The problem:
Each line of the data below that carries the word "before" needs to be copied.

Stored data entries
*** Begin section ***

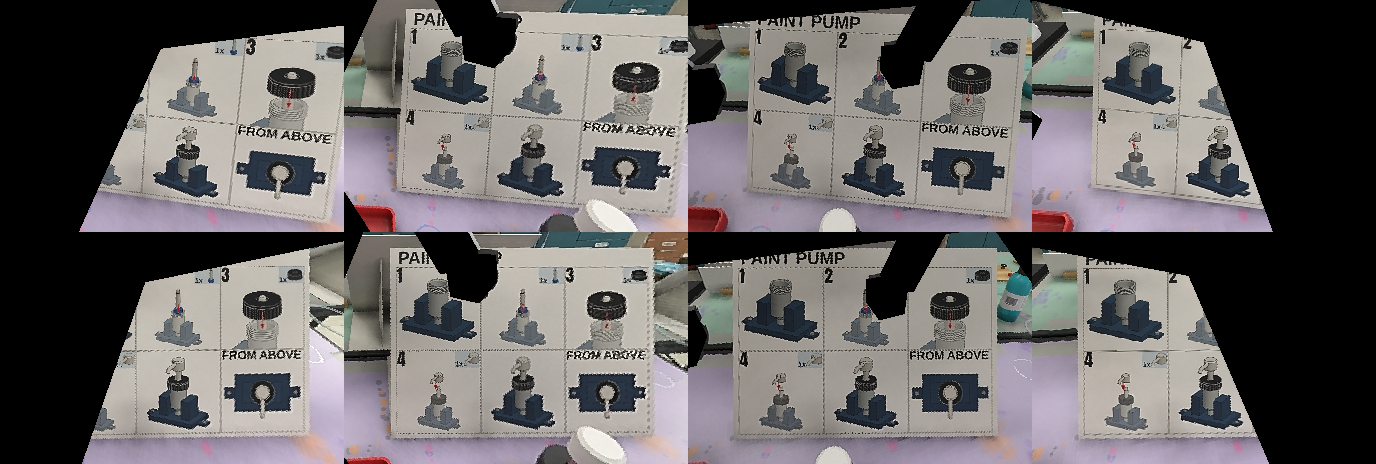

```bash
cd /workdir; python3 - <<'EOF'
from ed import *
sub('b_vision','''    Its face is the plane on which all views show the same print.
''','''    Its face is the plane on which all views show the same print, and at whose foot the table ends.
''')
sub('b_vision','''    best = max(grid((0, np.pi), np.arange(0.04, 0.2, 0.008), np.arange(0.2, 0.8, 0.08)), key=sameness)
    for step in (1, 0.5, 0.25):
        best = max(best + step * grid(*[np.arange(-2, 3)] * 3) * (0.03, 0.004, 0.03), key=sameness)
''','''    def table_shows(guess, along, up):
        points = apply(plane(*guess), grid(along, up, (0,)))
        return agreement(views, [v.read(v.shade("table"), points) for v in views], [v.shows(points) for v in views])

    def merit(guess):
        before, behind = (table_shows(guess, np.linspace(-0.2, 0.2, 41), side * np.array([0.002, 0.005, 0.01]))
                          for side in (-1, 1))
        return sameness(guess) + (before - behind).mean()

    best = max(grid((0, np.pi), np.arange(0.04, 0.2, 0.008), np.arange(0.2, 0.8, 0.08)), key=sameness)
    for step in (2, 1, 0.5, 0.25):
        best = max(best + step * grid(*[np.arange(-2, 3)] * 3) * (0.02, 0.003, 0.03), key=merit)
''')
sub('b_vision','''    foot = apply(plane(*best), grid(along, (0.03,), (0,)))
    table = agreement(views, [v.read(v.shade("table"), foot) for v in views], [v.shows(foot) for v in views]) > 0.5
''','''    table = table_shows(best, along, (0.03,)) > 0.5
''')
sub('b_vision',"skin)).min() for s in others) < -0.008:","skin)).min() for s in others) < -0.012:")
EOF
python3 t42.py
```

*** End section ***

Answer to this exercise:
        before, behind = (table_shows(guess, np.linspace(-0.2, 0.2, 41), side * np.array([0.002, 0.005, 0.01]))
        return sameness(guess) + (before - behind).mean()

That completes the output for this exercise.